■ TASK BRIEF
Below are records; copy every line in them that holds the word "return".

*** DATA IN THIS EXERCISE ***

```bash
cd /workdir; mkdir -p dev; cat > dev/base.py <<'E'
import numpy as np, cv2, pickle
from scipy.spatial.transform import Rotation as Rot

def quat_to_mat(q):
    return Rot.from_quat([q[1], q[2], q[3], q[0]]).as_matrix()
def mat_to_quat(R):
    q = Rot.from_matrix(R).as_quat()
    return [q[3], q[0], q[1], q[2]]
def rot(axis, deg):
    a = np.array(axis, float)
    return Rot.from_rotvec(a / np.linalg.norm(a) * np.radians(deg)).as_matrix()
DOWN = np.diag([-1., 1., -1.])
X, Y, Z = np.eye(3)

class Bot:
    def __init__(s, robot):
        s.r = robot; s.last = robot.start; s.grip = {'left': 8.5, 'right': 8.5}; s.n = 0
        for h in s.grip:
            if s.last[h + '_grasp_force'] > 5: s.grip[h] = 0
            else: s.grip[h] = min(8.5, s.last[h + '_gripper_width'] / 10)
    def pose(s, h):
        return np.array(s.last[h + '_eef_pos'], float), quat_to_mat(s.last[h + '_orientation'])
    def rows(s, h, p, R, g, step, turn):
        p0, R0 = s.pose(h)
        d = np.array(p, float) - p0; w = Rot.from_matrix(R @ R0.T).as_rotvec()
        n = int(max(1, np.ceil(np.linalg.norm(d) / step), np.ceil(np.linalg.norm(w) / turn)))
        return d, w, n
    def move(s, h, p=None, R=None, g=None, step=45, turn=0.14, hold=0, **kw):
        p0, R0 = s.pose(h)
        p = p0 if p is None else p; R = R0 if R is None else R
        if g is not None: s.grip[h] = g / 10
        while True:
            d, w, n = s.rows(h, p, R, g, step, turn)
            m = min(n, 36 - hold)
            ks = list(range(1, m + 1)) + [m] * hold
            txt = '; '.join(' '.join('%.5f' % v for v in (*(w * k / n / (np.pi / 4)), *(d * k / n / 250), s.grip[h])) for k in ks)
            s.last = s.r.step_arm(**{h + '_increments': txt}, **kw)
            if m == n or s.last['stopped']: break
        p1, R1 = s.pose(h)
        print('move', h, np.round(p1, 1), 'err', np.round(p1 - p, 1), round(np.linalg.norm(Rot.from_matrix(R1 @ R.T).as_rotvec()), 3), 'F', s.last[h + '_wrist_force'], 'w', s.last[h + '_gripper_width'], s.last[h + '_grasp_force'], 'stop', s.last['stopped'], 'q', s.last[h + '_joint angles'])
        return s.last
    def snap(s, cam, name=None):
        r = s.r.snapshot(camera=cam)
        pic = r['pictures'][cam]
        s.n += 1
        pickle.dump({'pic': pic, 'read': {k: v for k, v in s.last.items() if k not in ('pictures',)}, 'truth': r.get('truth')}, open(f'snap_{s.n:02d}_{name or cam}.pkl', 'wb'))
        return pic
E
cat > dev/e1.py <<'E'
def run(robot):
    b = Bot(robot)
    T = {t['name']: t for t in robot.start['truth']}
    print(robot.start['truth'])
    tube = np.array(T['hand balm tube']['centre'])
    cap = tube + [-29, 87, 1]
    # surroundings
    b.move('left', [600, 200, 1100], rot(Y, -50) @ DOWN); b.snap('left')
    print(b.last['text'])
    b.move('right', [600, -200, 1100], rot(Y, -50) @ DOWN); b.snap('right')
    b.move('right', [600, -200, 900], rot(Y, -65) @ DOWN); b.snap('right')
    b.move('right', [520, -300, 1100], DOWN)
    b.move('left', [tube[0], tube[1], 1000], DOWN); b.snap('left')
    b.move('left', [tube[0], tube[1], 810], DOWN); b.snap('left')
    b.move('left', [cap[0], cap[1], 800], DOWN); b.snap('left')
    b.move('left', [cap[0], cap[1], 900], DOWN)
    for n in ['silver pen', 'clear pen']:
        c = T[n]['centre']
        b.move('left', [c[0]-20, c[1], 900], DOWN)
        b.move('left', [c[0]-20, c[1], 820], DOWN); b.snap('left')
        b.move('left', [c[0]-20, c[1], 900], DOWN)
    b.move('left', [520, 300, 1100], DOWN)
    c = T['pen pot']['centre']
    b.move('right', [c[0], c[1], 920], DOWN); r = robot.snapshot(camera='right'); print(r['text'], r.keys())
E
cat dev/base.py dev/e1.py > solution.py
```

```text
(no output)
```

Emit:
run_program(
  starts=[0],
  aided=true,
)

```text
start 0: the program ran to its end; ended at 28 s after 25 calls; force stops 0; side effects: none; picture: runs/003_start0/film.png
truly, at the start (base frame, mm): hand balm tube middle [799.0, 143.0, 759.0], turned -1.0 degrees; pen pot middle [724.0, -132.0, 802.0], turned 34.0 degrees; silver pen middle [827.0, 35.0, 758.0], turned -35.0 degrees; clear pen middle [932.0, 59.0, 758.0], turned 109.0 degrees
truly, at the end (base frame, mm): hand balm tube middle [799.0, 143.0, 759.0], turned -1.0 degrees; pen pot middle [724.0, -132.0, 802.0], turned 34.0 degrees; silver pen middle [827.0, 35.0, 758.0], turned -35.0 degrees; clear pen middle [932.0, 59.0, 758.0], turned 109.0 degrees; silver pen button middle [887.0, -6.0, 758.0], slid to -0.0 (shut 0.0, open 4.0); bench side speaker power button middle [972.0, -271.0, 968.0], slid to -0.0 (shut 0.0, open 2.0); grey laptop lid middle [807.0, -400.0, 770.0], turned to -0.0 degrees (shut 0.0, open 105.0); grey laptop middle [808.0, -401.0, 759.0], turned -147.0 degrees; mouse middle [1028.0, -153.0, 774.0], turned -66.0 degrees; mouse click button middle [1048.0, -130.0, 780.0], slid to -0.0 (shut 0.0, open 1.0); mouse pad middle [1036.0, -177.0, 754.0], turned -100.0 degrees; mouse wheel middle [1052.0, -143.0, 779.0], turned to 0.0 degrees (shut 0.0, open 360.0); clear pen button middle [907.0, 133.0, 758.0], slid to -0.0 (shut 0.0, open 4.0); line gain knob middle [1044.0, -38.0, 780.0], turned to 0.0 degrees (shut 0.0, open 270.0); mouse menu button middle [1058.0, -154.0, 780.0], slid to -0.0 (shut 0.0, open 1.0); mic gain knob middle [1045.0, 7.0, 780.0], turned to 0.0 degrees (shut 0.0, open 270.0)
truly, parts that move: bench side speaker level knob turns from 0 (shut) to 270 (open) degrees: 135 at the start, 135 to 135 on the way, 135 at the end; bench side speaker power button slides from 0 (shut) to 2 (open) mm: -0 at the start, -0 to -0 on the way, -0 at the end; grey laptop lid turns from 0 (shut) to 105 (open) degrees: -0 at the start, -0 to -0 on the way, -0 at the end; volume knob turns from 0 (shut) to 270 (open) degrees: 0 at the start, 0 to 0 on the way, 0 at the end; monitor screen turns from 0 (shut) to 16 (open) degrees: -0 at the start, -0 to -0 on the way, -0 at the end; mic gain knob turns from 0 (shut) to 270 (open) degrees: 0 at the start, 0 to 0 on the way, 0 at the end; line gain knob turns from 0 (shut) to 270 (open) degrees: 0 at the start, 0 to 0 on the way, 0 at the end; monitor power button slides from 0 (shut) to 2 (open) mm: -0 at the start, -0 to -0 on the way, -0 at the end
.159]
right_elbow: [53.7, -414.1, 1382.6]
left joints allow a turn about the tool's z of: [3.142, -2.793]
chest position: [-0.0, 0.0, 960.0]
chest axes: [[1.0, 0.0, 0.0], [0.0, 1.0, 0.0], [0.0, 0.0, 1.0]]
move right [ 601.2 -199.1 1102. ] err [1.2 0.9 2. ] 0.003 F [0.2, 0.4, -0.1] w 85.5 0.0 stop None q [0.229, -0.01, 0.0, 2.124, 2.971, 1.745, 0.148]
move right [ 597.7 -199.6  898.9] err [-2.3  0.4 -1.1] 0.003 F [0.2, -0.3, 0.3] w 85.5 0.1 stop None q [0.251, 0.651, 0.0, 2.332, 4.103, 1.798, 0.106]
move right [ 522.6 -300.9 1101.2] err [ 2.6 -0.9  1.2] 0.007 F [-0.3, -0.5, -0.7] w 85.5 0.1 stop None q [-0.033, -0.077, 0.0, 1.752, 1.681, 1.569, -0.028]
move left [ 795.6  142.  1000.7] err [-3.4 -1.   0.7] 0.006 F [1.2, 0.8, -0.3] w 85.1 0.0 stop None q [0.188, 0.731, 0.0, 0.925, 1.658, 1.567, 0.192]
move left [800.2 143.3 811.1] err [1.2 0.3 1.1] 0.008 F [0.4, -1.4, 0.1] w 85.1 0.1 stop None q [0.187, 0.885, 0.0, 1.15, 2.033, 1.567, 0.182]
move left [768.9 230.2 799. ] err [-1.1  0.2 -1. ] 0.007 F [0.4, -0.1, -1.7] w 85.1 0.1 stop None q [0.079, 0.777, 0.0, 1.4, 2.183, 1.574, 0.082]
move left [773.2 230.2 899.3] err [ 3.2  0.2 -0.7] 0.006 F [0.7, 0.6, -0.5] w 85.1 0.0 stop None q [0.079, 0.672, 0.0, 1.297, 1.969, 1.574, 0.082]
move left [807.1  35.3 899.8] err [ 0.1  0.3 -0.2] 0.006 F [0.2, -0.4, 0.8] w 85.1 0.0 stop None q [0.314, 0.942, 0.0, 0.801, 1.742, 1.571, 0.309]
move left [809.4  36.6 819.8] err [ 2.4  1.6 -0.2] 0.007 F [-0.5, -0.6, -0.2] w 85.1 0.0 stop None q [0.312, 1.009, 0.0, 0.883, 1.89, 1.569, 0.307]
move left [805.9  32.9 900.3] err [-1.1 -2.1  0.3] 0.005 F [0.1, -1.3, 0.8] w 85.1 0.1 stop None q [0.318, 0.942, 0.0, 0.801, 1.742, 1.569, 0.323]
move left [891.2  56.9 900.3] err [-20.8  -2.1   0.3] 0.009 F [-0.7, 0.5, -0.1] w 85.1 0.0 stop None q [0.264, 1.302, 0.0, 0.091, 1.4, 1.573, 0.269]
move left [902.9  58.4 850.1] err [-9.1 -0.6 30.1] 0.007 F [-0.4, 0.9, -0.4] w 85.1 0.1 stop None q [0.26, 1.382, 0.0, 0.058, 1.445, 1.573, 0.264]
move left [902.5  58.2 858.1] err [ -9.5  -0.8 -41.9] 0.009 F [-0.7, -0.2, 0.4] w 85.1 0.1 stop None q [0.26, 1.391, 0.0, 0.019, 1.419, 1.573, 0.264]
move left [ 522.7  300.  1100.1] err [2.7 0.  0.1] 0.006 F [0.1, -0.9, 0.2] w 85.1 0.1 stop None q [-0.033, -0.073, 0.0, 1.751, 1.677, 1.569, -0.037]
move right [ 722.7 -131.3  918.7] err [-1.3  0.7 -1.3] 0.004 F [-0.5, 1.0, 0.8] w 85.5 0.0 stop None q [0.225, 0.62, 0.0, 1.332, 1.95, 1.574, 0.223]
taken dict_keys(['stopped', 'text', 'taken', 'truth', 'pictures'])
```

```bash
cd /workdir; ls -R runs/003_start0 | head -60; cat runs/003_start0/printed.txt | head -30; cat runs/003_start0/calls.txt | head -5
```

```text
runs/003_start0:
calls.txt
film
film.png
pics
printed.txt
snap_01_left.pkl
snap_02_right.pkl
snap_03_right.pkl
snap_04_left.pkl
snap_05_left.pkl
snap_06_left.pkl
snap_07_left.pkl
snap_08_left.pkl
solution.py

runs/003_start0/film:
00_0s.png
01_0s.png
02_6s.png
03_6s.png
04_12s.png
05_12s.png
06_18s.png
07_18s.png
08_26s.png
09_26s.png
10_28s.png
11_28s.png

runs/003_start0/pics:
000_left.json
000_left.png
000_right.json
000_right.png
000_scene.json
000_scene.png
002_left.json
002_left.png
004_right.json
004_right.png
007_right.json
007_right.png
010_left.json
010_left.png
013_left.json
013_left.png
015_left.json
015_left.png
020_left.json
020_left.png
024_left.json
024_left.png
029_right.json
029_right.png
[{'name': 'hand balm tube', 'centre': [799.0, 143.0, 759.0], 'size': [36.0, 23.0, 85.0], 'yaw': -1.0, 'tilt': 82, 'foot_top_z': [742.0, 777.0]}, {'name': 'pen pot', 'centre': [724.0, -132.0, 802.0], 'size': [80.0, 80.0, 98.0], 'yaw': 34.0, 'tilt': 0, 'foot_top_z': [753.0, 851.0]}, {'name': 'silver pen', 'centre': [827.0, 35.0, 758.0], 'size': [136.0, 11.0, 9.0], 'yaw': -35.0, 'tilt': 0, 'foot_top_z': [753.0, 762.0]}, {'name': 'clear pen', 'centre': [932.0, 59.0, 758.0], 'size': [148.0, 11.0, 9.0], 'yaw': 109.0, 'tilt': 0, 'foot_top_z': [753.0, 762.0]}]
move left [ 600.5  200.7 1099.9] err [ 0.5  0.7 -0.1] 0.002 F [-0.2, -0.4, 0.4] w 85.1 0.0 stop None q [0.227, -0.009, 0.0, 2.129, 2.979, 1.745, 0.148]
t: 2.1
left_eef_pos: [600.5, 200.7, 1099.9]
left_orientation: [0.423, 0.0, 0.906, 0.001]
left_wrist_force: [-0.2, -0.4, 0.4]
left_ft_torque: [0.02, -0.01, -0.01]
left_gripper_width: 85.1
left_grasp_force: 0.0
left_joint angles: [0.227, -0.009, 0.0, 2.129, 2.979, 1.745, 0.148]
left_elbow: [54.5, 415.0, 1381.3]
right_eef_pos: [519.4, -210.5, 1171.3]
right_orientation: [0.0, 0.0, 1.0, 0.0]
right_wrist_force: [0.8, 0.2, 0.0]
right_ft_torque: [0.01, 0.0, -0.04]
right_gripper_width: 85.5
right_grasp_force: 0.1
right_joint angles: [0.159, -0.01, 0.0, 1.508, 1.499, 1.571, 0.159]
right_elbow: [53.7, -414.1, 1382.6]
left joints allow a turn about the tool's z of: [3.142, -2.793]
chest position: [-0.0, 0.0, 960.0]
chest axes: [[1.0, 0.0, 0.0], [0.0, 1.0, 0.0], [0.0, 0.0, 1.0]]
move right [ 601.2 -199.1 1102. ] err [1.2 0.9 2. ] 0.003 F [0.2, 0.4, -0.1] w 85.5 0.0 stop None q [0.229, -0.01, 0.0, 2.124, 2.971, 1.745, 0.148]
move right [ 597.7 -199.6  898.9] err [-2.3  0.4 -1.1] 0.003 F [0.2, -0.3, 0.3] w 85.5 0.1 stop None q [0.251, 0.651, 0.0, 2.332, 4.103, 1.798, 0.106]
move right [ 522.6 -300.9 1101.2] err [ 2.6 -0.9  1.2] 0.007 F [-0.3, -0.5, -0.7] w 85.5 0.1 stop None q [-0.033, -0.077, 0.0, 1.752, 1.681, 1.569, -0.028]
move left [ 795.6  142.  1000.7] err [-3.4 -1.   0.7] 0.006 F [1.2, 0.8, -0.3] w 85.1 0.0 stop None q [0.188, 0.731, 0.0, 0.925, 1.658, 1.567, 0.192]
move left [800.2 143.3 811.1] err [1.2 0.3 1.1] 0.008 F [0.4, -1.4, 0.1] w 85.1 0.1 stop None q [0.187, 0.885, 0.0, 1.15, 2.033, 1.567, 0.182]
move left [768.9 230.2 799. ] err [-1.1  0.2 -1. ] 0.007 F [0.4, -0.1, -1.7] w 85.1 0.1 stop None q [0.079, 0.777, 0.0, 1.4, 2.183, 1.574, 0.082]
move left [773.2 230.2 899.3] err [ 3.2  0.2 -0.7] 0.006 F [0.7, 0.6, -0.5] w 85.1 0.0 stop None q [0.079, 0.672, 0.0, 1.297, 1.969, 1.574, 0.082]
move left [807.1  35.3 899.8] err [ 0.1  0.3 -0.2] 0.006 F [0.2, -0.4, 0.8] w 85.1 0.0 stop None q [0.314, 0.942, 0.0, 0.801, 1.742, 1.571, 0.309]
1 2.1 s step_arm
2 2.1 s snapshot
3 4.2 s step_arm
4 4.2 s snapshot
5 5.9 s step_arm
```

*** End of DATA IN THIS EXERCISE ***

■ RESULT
    return Rot.from_quat([q[1], q[2], q[3], q[0]]).as_matrix()
    return [q[3], q[0], q[1], q[2]]
    return Rot.from_rotvec(a / np.linalg.norm(a) * np.radians(deg)).as_matrix()
        return np.array(s.last[h + '_eef_pos'], float), quat_to_mat(s.last[h + '_orientation'])
        return d, w, n
        return s.last
        return pic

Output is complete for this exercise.